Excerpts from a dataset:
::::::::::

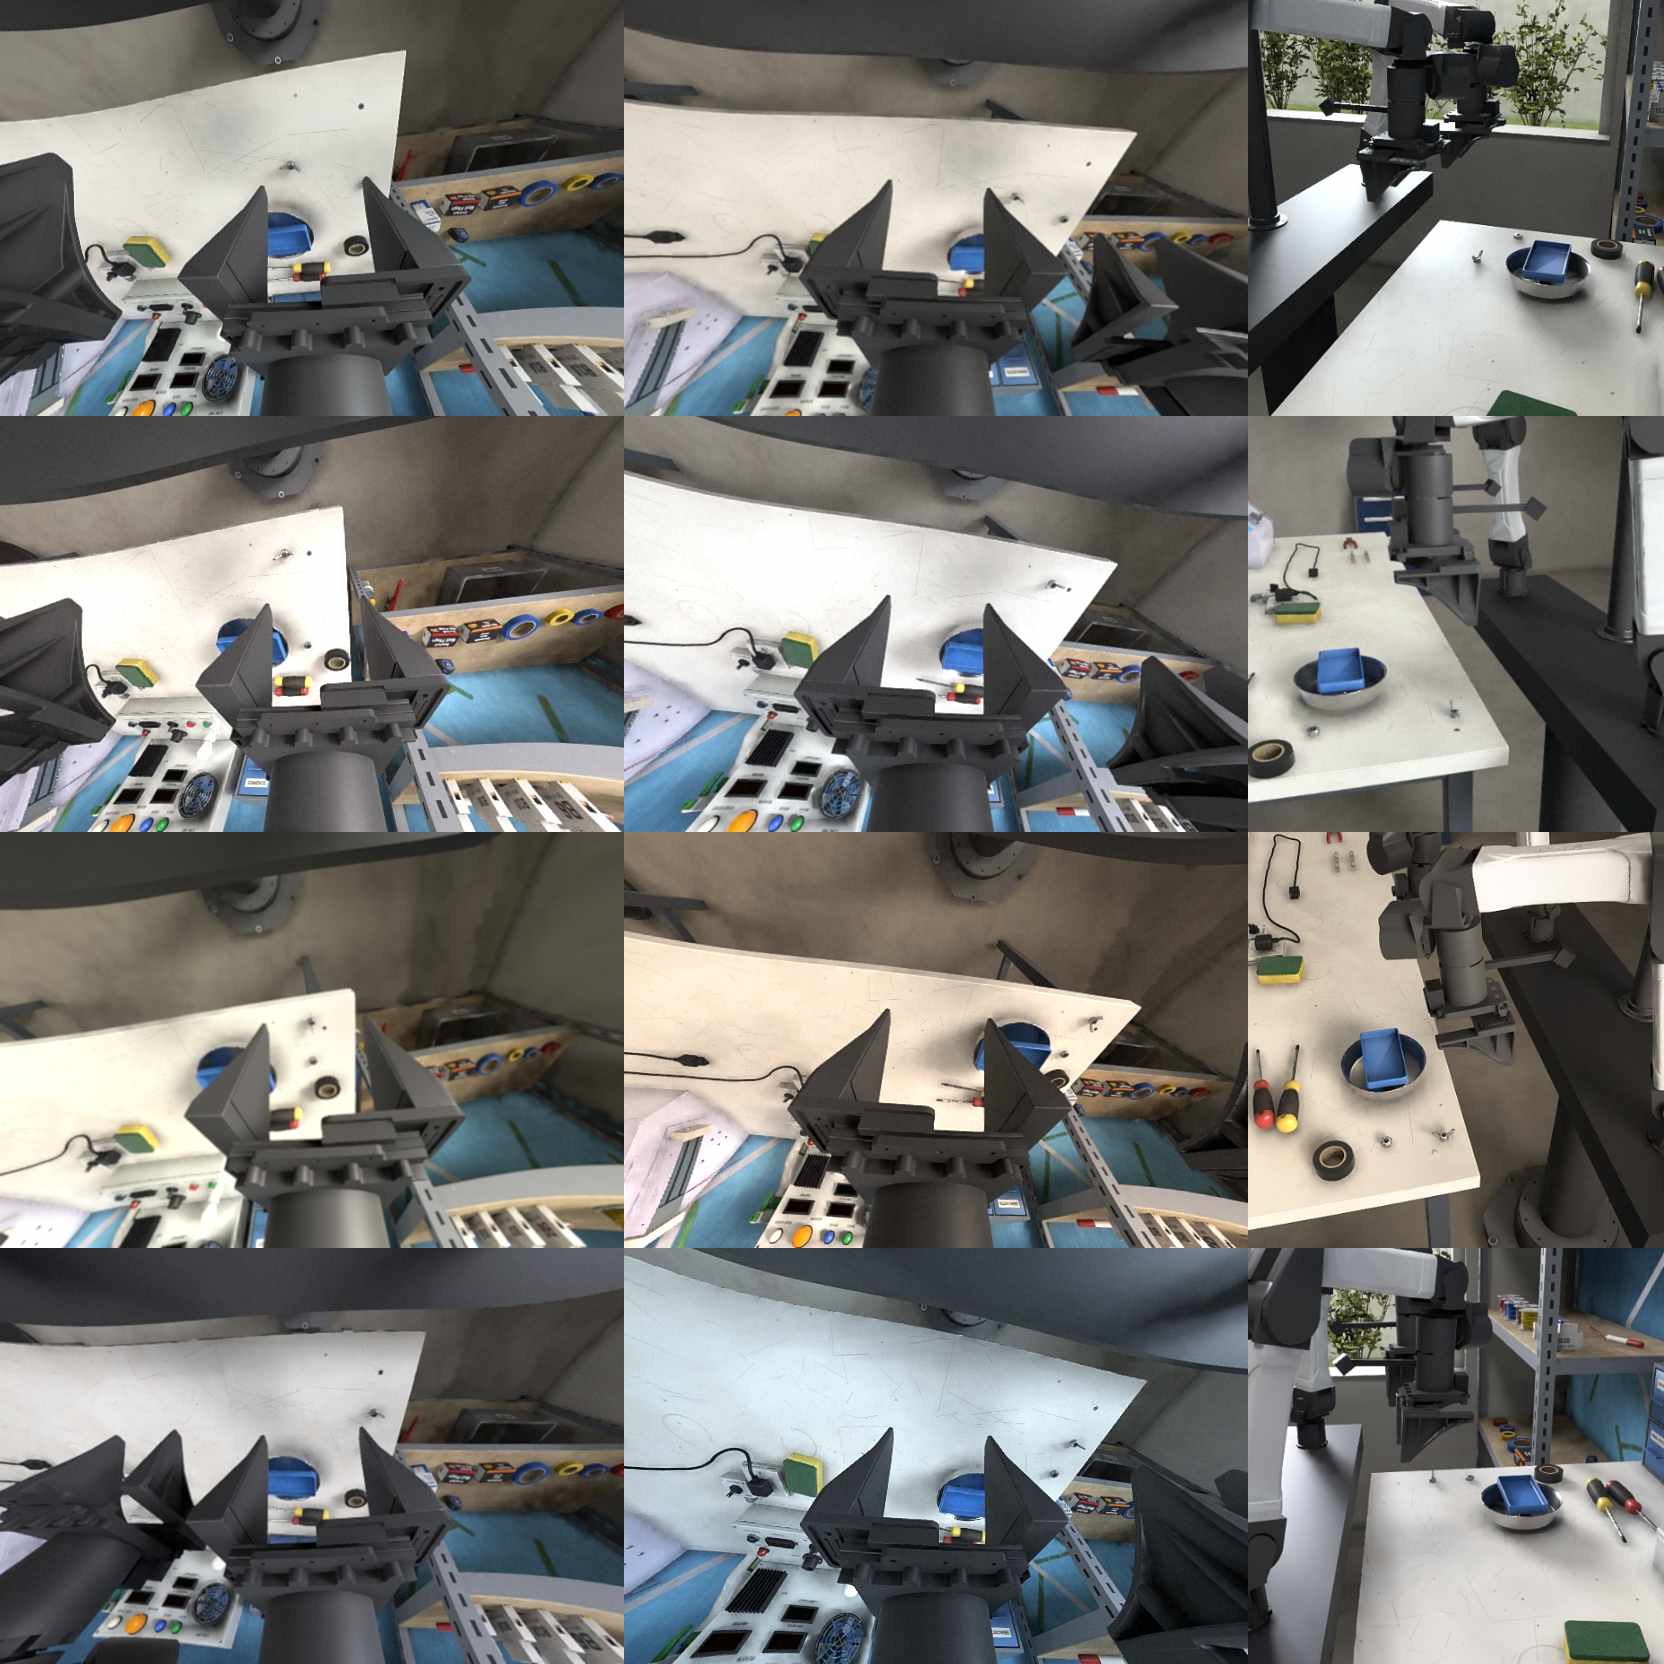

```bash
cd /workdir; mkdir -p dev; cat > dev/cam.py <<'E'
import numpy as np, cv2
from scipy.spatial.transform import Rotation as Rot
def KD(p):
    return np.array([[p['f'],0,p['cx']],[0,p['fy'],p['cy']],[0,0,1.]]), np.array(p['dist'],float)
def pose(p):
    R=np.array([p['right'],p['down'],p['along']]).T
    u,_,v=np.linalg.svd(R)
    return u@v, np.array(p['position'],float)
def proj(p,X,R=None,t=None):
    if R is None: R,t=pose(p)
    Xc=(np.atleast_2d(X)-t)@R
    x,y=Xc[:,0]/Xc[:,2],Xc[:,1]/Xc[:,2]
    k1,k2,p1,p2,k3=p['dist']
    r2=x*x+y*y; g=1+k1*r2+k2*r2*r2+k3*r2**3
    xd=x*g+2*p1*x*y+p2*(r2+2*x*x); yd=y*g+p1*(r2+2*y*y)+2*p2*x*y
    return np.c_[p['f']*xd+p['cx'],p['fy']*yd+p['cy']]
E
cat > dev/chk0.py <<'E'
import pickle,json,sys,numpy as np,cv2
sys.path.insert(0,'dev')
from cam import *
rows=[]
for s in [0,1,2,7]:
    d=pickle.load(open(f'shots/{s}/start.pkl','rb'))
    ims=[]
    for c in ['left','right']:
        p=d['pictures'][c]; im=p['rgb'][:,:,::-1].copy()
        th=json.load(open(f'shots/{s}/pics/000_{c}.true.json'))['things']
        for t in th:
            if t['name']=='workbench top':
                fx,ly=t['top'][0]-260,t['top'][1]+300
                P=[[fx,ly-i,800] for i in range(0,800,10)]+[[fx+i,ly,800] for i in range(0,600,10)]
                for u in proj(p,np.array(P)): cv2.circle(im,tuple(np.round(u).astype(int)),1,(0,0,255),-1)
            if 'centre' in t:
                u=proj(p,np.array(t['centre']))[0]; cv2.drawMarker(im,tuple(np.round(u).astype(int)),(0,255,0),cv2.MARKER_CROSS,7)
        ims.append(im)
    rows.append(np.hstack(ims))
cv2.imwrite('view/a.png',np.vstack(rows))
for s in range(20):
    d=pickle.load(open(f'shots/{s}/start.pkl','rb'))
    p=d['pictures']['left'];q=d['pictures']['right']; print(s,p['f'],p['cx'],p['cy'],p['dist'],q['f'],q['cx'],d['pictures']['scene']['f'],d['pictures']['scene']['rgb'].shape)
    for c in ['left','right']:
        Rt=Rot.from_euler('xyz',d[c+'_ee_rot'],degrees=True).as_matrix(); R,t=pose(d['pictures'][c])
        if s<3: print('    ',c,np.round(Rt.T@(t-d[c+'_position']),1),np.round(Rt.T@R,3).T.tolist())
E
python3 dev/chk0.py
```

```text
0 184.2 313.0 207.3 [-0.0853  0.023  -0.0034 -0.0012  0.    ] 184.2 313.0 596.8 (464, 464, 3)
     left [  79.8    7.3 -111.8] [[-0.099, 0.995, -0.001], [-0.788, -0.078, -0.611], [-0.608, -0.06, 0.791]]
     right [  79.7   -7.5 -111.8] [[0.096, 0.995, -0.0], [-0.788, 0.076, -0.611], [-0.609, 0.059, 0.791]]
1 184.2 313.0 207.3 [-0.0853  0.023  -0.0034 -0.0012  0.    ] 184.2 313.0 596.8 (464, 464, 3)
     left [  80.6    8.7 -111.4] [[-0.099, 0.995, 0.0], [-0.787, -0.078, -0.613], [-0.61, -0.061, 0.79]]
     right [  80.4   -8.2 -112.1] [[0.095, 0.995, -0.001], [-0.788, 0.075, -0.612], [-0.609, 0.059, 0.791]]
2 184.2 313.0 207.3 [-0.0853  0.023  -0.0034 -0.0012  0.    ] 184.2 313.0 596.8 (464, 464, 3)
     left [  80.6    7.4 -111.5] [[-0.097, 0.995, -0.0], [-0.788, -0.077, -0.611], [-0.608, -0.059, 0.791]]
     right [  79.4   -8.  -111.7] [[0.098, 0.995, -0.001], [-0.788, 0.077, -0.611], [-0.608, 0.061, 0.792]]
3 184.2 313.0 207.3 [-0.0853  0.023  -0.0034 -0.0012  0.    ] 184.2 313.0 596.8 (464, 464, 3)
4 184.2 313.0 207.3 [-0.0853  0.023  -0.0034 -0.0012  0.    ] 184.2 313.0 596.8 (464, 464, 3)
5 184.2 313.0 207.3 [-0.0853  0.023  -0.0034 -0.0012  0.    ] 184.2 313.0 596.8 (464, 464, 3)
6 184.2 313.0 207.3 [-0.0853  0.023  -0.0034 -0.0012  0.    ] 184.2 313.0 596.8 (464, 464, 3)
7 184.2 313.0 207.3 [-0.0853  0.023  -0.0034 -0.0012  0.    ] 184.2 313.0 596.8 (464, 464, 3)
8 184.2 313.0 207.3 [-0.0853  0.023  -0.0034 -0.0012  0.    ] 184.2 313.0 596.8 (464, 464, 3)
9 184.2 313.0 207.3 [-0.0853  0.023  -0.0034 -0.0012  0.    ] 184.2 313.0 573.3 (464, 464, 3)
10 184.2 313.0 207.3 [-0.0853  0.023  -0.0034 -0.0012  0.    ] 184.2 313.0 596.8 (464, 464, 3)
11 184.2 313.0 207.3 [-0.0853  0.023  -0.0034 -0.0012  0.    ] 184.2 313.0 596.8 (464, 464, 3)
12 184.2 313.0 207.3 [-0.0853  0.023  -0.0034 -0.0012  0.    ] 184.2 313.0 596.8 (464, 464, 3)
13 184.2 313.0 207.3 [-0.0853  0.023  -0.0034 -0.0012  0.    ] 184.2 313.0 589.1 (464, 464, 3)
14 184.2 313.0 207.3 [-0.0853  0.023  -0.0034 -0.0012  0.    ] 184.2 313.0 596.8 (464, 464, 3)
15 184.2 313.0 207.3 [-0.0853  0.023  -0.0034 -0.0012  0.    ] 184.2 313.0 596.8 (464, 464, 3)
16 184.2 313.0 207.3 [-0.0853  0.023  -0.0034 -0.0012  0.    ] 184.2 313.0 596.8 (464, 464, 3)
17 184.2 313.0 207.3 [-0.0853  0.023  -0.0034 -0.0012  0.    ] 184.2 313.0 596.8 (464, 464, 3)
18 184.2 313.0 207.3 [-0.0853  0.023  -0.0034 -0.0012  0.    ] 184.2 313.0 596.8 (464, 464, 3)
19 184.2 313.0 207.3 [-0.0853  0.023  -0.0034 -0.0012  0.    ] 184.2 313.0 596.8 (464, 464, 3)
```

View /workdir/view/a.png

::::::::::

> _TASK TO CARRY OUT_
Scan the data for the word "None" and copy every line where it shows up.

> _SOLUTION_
def proj(p,X,R=None,t=None):
    if R is None: R,t=pose(p)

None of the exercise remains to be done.